People are increasingly worried about privacy, say legal protections fall short

People are increasingly worried about privacy, say legal protections fall short

Technology has had a negative impact on privacy, said a majority of those questioned in a recent global survey

Internet users in countries such as France, Germany and the U.S. are increasingly worried about the impact technology has on privacy, and feel legal protections are insufficient.

In 11 of the 12 countries surveyed as part of a report published by Microsoft on Monday, respondents said that technology's effect on privacy was mostly negative. Most concerned were people in Japan and France, where 68 percent of the respondents thought technology has had a mostly negative impact on privacy.

A majority want better legal protections and say the rights of Internet users should be governed by local laws irrespective of where companies are based.

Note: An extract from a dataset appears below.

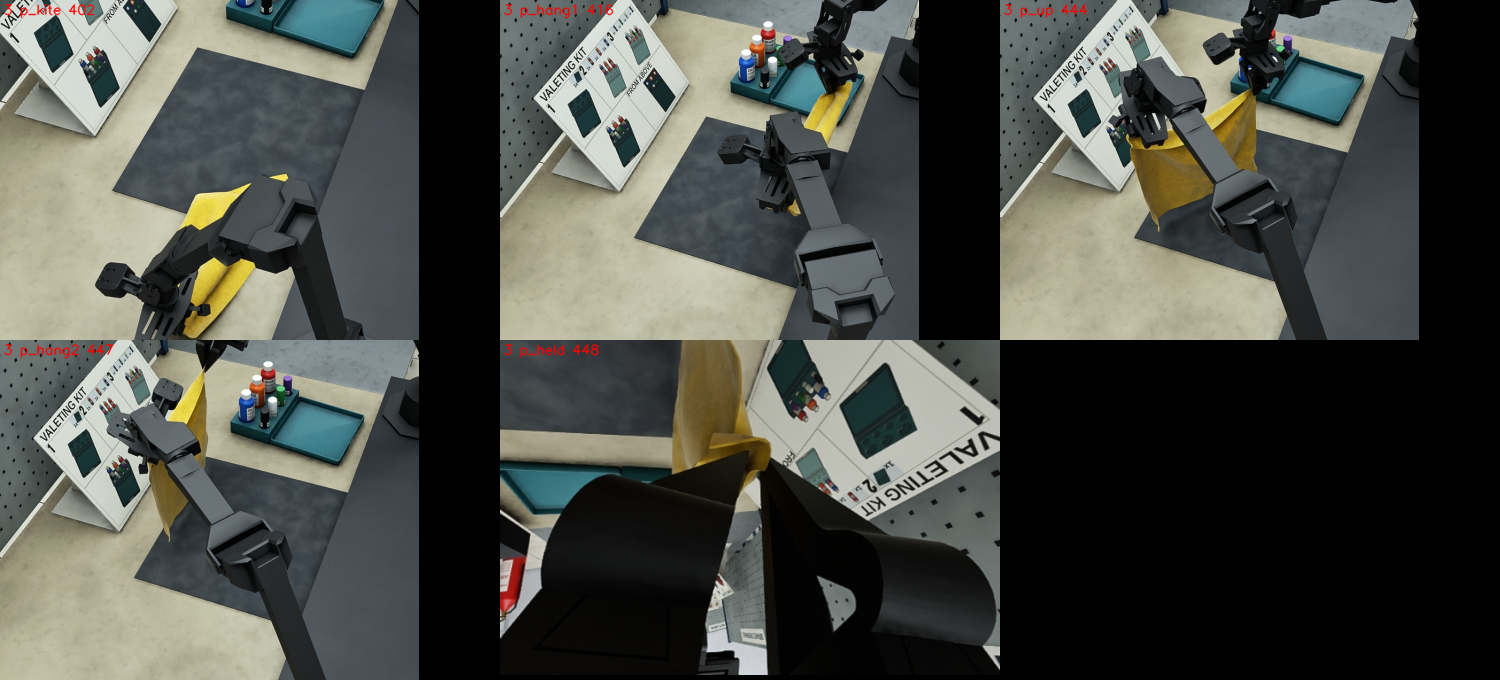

Internet users in India, Indonesia and Russia were the least concerned, according to the survey. In general, those in developing countries were less bothered.

Surveys like this one should always be looked at with a healthy dose of scepticism. But there is little doubt that people are wary of how their personal data is used by companies and governments, according to John Phelan, communications officer at European consumer organization BEUC.

That people shouldn't take privacy for granted has been highlighted on several occasions in just the last week.

Shortly after the horrific Paris shootings, British Prime Minister David Cameron was criticized for saying that authorities should have the means to read all encrypted traffic.

Also, U.S. mobile operator Verizon Wireless found itself in hot water over the way one of its advertising partners used the Unique Identifier Headers Verizon embeds in its customers' Internet traffic to recreate tracking cookies that had been deleted by users. Online advertising company Turn defended its practises, but still said on Friday it would stop using the method by next month.

Worries about privacy aren't likely to subside anytime soon, with more devices becoming connected as part of the expected Internet of Things boom.

The "Views from Around the Globe: 2nd Annual Poll on How Personal Technology is Changing our Lives" survey queried 12,002 Internet users in the U.S., China, India, Brazil, Indonesia, South Africa, South Korea, Russia, Germany, Turkey, Japan and France. It was conducted between Dec. 17 and Jan. 1 by consultancy Penn Schoen Berland.